A few days ago, a friend of mine flew from the UK to Israel, via Brussels. Not surprisingly, the flight from Brussels to Israel had a significant number of religious Jews.
The flight was in the early morning and some of the passengers took the opportunity, while waiting for the connection, to don their tefillin and tallit (prayer shawls) and pray shacharit (morning prayers). They did this in the waiting area by the gate.
My friend took a photograph and it was posted on Facebook with a heart emoji – indicating the pleasure that the sight of a group of Jews praying together had elicited.
The reaction in the comments section was explosive: “I hate this kind of entitled exhibitionism!” was one of the first comments.
This triggered a torrent of counter-comments attacking this view and suggesting that, at worst, the people praying were doing no harm, and perhaps we should be proud to display our beliefs in public rather than be ashamed of them.
I vividly recall that when I was a youngster growing up in Manchester, England, a city with a sizeable Jewish Community, if I was “out and about” and needed to “daven Mincha” (say the afternoon prayers) because it was getting a bit dark and I might miss the opportunity, I would look for a phone box (English readers will remember those quaint little red kiosks with the vandalized phones in them!).

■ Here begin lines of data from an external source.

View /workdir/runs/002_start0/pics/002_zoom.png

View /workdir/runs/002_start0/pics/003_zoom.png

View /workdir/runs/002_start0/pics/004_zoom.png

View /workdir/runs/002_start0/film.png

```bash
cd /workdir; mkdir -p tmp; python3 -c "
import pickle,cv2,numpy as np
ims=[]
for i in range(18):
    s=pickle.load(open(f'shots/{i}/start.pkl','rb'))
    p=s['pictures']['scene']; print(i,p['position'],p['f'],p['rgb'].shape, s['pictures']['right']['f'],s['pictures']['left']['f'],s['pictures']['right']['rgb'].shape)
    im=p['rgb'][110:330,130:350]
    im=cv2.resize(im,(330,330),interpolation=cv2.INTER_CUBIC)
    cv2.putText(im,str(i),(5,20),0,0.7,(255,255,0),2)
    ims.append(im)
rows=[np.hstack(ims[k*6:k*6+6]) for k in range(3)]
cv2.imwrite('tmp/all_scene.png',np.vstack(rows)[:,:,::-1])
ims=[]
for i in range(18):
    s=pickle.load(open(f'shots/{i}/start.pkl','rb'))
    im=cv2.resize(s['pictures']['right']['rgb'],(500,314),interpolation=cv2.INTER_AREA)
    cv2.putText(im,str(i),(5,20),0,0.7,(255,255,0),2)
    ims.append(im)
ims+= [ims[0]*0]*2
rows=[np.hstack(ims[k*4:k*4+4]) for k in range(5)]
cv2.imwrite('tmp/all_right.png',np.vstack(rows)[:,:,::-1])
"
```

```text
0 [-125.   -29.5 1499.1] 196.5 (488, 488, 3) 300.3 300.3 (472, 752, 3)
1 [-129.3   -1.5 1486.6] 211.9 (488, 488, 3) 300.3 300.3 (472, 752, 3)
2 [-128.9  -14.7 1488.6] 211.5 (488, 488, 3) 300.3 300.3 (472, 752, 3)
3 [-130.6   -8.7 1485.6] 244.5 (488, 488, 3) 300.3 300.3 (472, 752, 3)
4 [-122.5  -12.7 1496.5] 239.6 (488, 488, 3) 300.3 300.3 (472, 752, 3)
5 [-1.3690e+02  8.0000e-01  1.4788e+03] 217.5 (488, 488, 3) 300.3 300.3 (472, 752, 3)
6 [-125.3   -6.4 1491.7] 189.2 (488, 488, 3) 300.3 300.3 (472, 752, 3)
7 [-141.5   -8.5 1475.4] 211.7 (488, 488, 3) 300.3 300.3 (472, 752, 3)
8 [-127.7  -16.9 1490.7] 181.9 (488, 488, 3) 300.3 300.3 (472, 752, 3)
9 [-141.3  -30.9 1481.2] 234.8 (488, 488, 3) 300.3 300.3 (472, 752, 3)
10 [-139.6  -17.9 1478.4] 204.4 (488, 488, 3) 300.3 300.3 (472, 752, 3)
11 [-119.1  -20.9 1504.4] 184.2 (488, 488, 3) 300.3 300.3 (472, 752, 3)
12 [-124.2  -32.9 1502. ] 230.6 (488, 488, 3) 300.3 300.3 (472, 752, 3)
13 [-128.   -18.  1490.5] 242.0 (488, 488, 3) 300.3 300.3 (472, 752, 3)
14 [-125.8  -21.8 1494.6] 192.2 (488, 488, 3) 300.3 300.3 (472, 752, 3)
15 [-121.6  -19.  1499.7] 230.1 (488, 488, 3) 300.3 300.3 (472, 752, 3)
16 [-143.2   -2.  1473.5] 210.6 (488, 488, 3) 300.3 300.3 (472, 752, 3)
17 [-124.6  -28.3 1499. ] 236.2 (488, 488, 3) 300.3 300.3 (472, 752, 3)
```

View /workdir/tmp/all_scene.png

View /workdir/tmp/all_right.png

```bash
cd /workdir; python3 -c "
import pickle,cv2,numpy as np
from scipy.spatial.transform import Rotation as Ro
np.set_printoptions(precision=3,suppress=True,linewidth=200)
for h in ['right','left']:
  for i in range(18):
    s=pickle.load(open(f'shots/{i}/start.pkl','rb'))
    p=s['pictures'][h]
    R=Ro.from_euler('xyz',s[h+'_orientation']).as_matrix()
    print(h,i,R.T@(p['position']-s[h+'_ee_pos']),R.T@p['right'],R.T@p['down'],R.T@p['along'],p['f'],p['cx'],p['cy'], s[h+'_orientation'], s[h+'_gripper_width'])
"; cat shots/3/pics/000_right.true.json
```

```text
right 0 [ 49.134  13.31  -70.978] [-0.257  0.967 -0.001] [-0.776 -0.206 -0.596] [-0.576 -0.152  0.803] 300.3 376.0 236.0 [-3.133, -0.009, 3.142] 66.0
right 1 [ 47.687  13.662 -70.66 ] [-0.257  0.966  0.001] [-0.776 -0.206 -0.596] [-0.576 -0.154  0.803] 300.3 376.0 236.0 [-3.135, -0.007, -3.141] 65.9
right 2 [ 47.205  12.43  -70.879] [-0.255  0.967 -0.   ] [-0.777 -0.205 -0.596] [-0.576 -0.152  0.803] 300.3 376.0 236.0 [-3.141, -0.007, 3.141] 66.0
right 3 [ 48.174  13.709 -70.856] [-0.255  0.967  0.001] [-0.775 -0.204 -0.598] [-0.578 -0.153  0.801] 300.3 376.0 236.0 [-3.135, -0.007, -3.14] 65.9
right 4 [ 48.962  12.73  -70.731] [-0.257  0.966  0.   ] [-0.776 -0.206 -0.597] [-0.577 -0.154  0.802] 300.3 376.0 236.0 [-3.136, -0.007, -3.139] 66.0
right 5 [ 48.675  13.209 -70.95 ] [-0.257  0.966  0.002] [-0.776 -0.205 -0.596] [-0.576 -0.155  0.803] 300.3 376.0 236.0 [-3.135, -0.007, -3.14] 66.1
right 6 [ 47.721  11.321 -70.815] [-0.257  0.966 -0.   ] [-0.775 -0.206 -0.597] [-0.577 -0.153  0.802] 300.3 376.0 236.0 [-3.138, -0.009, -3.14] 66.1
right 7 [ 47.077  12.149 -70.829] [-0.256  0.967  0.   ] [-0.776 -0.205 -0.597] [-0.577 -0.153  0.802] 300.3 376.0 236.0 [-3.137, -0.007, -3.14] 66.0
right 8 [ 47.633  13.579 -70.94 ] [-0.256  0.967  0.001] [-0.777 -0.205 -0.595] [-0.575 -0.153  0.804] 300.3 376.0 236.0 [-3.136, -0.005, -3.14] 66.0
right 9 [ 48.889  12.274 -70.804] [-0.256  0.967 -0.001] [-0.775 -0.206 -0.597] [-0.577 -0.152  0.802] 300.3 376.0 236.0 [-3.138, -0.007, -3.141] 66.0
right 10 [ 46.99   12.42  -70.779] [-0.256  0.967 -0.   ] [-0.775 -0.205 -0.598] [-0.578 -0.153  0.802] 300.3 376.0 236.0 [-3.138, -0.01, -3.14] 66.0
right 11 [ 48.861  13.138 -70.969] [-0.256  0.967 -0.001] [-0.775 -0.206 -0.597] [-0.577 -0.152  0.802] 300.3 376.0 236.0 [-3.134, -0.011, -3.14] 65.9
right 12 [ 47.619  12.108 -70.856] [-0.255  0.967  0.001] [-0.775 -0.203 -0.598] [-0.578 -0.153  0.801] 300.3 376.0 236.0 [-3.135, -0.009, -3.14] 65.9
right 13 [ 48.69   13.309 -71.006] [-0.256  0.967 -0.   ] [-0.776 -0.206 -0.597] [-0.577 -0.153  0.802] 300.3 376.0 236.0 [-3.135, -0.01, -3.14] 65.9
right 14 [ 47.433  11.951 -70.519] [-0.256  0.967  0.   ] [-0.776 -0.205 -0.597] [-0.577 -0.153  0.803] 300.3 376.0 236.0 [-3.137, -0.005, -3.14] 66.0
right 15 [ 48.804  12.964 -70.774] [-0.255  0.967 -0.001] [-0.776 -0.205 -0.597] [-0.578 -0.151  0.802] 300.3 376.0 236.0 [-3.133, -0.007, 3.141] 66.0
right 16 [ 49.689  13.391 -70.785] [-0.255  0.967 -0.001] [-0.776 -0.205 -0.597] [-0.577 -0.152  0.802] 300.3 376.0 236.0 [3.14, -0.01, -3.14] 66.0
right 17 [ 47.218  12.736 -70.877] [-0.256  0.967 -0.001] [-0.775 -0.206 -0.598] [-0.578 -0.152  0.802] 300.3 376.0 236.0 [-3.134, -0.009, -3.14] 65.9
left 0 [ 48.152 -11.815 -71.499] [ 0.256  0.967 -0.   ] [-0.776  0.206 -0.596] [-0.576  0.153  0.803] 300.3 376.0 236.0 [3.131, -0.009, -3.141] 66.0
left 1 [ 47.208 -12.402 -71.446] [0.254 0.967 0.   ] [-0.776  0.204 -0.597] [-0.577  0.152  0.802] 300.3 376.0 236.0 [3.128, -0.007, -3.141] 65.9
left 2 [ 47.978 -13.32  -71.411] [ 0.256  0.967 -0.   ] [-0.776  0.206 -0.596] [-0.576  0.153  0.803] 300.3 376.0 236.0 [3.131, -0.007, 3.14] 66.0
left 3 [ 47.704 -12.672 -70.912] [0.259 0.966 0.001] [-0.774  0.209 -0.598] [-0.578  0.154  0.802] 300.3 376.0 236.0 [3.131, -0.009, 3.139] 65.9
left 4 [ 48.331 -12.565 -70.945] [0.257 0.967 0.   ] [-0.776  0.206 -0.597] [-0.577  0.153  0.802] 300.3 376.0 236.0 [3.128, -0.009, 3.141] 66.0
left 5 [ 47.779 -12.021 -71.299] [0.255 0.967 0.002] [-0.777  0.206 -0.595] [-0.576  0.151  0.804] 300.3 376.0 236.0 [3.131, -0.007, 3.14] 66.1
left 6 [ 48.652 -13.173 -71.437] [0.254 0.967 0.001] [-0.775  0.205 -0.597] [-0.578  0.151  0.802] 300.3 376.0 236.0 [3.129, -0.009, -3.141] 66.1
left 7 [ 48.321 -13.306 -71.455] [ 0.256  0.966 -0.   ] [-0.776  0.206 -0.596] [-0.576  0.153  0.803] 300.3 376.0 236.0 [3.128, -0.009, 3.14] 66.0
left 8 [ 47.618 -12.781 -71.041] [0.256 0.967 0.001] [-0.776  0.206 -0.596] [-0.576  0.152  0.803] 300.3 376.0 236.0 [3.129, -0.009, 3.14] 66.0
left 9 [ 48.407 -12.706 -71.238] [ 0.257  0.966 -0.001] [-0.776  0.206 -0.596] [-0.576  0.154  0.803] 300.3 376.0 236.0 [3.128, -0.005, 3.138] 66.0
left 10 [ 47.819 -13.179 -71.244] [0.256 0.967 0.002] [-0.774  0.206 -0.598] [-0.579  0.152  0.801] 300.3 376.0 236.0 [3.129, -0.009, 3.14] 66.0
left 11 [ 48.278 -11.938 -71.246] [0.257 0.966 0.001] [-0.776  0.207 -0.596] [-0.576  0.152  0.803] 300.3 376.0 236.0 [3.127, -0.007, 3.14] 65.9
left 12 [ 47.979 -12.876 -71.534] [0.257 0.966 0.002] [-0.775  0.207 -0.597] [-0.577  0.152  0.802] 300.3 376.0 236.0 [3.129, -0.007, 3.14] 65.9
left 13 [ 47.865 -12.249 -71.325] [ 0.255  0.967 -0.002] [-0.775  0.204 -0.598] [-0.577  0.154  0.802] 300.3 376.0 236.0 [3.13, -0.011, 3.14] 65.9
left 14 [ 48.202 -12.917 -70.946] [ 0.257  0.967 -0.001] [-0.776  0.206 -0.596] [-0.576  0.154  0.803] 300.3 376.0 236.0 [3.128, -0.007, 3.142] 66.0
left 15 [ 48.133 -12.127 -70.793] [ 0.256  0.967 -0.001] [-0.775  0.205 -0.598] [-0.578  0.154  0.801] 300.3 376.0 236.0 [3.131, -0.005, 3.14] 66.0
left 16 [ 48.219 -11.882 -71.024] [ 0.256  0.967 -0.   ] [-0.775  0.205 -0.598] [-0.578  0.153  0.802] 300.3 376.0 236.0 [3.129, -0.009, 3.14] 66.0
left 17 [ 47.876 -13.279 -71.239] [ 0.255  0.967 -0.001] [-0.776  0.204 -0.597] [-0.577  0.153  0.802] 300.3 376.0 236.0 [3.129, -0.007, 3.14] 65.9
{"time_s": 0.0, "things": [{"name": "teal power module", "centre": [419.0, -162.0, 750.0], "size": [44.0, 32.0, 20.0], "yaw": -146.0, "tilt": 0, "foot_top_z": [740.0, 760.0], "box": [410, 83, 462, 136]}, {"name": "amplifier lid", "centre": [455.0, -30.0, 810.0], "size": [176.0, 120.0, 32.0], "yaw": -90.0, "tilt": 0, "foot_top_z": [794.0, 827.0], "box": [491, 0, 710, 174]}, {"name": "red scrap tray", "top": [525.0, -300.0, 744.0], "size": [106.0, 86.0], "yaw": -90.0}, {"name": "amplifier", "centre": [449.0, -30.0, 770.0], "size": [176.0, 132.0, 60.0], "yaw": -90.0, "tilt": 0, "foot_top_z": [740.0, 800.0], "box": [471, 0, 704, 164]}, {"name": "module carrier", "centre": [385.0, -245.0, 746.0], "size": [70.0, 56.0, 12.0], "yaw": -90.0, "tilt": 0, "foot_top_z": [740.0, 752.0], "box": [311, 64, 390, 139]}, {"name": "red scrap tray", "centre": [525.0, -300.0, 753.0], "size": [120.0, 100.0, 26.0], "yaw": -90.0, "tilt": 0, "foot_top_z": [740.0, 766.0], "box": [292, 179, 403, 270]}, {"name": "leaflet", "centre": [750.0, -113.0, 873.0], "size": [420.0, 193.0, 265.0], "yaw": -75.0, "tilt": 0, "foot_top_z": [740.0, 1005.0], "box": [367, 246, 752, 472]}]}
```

I would pop into the booth, pick up the phone, and pretend to be speaking to someone whilst secretly saying my prayers!
Why did I do that? Why didn’t I just step to the side, get out my siddur and just pray? After all, I had seen many Muslims do just that with their little prayer mats and prostrations. Well, I was embarrassed wasn’t I? What would people think, seeing me with my kippa, standing rigid to attention, and perhaps even “shockling” a bit too?
This sentiment stemmed from the concern that openly displaying religious practices might lead to marginalization and perhaps, open discrimination.
This apprehension is not unfounded, considering the historical contexts of antisemitism that Jews have endured in the past.
For those who find public displays of religion embarrassing or distasteful, the driving force may be the desire to fit into the broader societal fabric while minimizing attention to their faith. The vitriolic reaction of the Facebook commenter to the photograph spoke more about her own internal conflicts, than it did of the people praying, oblivious to the emotions they were triggering.
Diversity and acceptance
CONVERSELY, IN a 21st-century world which prides itself on diversity and acceptance of all shades of opinions, some find it inspiring and comforting that they no longer need to be the “ghetto Jew,” huddled in a corner, out of sight from the rest of the world.
There is a sense, not of entitlement in the pejorative sense, but that they really are entitled to practice their beliefs proudly and without shame. They reject the idea of hiding one’s identity out of fear, asserting that Jews have every right to practice their religion openly, in the same way that proud Muslims do too.
There is, of course, an important caveat to this. While it is well known that praying with a minyan (quorum) of ten is a religious requirement, it is equally, if not more important, to be considerate of others.
The practice of praying with a minyan on an airplane, blocking the galley and the restrooms, so that the staff and other passengers are inconvenienced is an example of skewed priorities. Halacha allows for private prayer when necessary, however, it does not sanction riding roughshod over others’ needs.
The truth is that this is a microcosm of the complex nature of the Jew.
The varied reactions among Jews to witnessing other Jews praying in public, are a reflection of the multi-layered interplay between religious conviction, cultural identity, and societal dynamics. While some may find public displays of faith embarrassing due to historical and contemporary concerns, others are empowered by the display of strong beliefs that defy societal norms. Similarly, the dichotomy between inconspicuousness and pride underscores the ongoing tension between assimilation and assertion of identity.
Ultimately, these diverse reactions reveal the intricacies of being part of a religious and cultural group with a history as rich and varied as Judaism. They remind us that personal beliefs, communal history, and societal context converge to shape how individuals navigate the delicate balance between their life as Jews and their being part of the wider world.
The heated Facebook dialogue unleashed by an innocent photograph demonstrates that the complex tapestry of human identity and faith is not yet fully woven.
The writer, a rabbi, lives in Ramat Poleg, Netanya, and is co-founder of Techelet – Inspiring Judaism.